The great pain the confiscation of their prize inflicted on the Le Plongeons was evident in a letter Alice wrote on April 3, 1877 to her friend Mrs. Gaylord.  "We have suffered from extreme indignation and sorrow, and have been quite unwell in consequence of what has happened.  The bust and most beautiful fruit of our knowledge, labor, suffering, and heavy expenditures, stolen: and by the Government of the place where in we have made those expenses."

She recounted the hardships they had willingly endured, depriving themselves:

"of all that makes life pleasant, and even of its commonest necessities, in order to complete
our grand discovery.  We have been sick to death in places where we could not procure medicine
of any descrip-tion, where, at times, we had not even bread; and when we could obtain a few
black beans or some squash it was a feast."
Alice told Mrs. Gaylord of the perils of working in what amounted to a war zone.  "Surrounded by enemies, Remington always at hand, death lurking for us in every direction.  All this was nothing, for we were buoyed up with the pleasant thought of carrying Chacmool back to the world."

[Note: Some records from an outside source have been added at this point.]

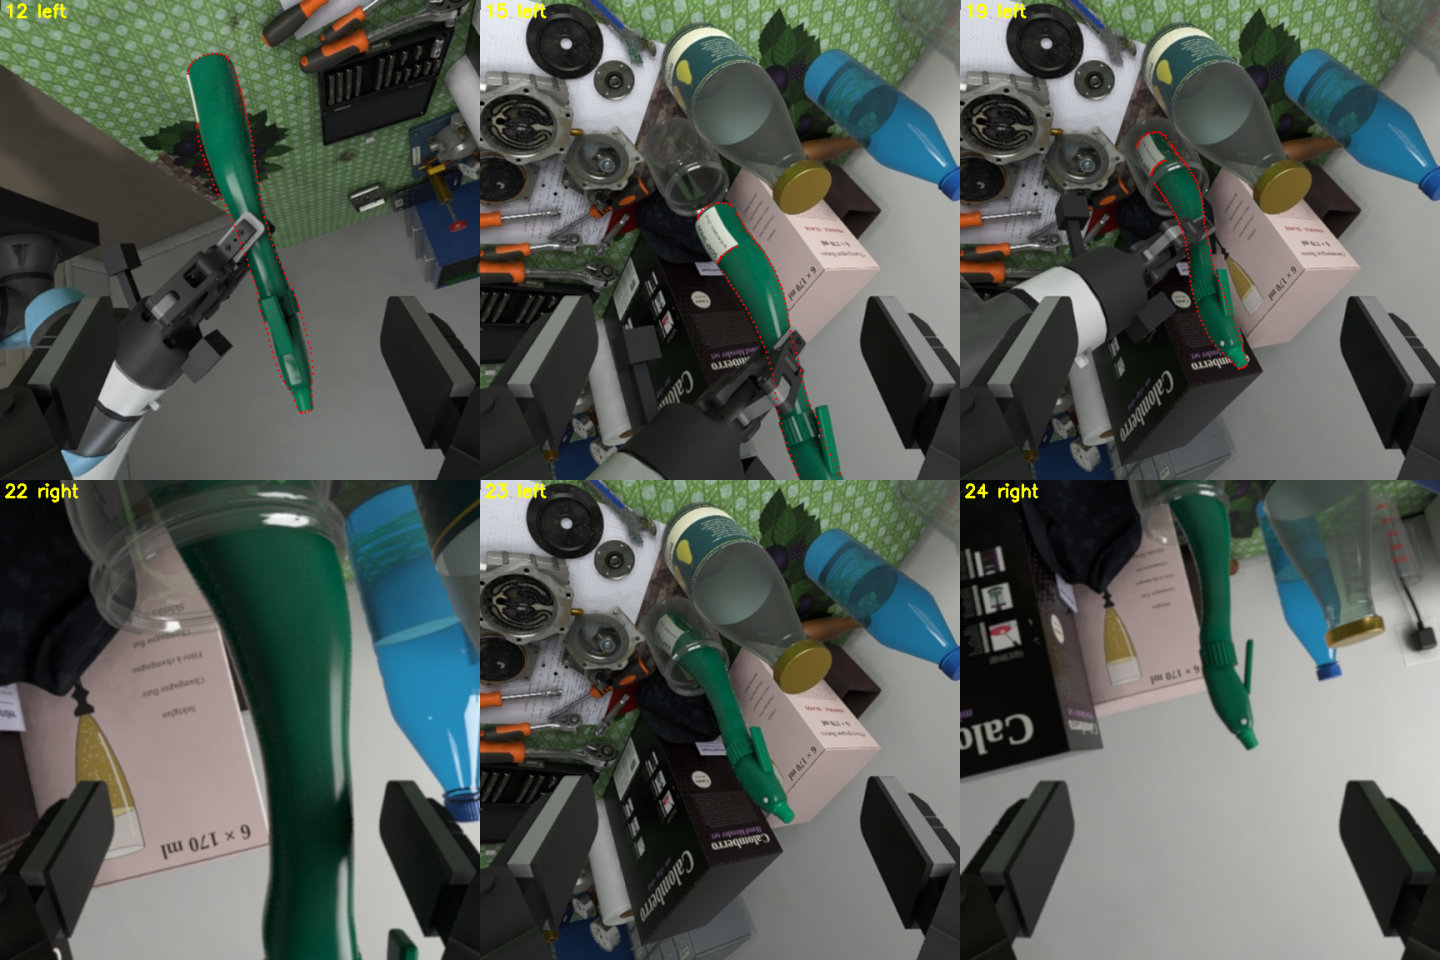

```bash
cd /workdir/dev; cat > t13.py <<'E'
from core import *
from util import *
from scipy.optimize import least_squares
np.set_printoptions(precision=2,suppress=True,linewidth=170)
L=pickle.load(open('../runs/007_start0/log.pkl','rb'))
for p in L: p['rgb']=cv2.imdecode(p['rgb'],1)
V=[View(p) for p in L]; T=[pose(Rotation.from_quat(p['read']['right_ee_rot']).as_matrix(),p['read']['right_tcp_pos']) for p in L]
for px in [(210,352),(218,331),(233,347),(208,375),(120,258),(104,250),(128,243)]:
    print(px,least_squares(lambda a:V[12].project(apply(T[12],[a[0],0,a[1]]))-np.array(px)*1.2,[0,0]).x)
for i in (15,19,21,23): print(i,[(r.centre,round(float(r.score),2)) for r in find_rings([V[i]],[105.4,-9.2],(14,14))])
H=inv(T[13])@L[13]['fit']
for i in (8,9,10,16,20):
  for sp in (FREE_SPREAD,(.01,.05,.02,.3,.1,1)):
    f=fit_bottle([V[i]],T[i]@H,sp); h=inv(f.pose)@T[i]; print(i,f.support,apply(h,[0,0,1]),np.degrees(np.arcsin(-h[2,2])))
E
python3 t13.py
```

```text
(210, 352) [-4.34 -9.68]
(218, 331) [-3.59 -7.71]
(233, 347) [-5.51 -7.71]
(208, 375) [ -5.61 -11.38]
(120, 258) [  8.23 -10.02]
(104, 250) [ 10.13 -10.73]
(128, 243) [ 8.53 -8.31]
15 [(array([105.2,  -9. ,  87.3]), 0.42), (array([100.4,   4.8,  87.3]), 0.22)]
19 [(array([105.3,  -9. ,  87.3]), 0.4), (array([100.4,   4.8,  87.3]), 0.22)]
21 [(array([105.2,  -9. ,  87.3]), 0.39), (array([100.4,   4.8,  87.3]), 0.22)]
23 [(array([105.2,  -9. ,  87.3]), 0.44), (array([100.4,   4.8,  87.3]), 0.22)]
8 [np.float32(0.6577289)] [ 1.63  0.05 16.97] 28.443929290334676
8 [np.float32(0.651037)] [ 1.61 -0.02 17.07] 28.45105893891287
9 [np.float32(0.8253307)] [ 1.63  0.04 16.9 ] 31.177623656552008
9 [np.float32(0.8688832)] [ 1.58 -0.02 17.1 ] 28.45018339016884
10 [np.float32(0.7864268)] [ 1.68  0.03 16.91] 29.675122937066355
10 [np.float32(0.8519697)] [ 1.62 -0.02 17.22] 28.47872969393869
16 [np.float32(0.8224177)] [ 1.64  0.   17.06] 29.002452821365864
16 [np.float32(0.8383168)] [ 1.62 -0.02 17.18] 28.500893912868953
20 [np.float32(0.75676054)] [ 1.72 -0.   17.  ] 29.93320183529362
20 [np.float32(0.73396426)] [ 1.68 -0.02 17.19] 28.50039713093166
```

In September 1877 and again in April 1878 Augustus wrote directly to President Diaz, petitioning for return of the Chacmool, explaining carefully his legal position and the amount of money and time he had expended in excavating it.  Stephen Salisbury was asked to intercede through his Washing-ton connections.  Senator George Hoar of Massachusetts presented Le Plongeon's claims to the United States Congress in 1878, but no action was taken.

The matter was closed.  The Chacmool was in Mexico City, and there it would remain.  The Le Plongeons were to receive no compensation.